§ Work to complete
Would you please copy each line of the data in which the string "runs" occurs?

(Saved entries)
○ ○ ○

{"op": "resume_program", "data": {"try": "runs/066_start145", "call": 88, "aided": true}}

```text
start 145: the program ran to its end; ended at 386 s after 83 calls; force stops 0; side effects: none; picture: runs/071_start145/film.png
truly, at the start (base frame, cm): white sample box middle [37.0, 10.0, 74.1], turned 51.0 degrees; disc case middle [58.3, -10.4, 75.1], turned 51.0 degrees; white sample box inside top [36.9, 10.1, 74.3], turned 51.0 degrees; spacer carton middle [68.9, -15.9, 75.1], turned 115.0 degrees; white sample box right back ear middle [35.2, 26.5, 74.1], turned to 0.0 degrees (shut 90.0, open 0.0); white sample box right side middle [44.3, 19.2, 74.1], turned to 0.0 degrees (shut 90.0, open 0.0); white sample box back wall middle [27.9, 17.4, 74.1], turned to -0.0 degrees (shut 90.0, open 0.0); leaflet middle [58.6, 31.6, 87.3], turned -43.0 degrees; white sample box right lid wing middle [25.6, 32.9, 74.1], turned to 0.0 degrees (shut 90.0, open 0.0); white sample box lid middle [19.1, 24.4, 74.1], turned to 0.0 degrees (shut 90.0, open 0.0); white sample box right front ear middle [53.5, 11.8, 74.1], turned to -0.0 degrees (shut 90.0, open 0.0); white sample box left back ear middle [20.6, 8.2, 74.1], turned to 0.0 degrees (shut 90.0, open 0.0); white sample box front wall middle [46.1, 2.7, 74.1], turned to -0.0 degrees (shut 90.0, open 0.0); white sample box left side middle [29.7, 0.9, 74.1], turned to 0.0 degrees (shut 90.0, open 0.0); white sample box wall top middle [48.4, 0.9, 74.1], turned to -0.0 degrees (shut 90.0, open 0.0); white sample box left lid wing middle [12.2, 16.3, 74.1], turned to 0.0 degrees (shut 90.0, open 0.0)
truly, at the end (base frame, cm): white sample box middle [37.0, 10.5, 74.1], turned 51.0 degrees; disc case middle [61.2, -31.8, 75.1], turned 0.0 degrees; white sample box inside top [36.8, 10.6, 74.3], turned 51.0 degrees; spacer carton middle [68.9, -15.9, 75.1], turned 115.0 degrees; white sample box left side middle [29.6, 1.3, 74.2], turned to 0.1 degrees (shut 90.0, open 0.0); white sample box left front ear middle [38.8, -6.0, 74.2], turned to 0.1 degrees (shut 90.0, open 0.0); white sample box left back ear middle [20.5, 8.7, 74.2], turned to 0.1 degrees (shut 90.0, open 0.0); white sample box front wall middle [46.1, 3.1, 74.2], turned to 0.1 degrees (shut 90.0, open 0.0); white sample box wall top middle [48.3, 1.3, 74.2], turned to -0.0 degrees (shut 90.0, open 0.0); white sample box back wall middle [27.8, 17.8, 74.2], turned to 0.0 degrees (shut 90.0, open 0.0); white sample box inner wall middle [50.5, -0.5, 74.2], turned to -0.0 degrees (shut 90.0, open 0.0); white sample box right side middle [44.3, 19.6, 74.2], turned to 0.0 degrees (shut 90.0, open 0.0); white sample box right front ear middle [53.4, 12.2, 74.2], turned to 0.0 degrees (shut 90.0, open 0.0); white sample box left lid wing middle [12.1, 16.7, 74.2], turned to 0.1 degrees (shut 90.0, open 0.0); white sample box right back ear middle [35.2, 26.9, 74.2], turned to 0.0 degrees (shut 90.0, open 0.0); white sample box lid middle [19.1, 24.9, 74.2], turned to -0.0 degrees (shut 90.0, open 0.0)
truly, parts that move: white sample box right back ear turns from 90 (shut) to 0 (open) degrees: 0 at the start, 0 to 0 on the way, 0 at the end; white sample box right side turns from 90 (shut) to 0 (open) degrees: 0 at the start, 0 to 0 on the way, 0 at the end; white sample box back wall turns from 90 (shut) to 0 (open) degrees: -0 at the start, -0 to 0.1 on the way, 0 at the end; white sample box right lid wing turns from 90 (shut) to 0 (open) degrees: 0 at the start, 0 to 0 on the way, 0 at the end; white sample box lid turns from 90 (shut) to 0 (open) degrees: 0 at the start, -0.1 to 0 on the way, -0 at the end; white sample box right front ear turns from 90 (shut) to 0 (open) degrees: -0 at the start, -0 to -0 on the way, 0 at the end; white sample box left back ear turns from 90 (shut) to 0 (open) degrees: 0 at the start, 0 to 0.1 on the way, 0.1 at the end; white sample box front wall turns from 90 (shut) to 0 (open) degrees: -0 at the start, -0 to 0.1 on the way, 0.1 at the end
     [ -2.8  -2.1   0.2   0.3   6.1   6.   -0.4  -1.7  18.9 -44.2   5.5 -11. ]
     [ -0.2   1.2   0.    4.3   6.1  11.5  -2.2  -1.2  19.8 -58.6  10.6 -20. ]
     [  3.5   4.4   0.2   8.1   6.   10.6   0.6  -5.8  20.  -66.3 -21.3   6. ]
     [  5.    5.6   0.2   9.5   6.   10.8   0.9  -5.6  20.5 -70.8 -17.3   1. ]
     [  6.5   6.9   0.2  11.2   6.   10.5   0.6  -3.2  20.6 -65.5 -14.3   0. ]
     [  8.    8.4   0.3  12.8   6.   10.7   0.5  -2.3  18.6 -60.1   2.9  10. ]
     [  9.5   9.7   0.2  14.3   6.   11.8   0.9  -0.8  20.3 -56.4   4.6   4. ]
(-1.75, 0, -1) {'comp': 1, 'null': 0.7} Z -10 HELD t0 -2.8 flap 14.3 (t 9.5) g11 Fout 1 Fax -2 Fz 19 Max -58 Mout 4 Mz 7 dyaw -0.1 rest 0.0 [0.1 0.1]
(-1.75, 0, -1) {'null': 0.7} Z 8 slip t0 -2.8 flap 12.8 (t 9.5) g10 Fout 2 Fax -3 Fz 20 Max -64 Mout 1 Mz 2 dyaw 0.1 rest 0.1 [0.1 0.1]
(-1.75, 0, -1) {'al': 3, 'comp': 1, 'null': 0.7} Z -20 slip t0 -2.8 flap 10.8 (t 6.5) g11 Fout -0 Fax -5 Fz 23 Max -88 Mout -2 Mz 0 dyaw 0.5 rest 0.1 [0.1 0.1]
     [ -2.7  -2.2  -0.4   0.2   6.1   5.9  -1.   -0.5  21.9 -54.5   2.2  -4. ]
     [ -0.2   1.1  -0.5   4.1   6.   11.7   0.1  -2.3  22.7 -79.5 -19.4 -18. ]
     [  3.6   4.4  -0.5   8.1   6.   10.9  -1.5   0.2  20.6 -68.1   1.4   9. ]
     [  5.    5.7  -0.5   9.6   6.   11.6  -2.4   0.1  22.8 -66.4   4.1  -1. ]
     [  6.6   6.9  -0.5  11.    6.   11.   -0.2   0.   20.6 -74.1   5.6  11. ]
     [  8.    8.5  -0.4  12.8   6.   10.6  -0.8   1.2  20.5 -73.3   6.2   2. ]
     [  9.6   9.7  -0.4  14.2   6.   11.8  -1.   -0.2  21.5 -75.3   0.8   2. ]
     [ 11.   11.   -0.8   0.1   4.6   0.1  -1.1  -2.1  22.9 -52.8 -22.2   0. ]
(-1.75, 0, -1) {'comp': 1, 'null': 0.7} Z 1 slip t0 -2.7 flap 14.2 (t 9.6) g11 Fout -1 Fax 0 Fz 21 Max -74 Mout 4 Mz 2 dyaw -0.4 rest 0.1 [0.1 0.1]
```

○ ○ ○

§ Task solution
{"op": "resume_program", "data": {"try": "runs/066_start145", "call": 88, "aided": true}}
start 145: the program ran to its end; ended at 386 s after 83 calls; force stops 0; side effects: none; picture: runs/071_start145/film.png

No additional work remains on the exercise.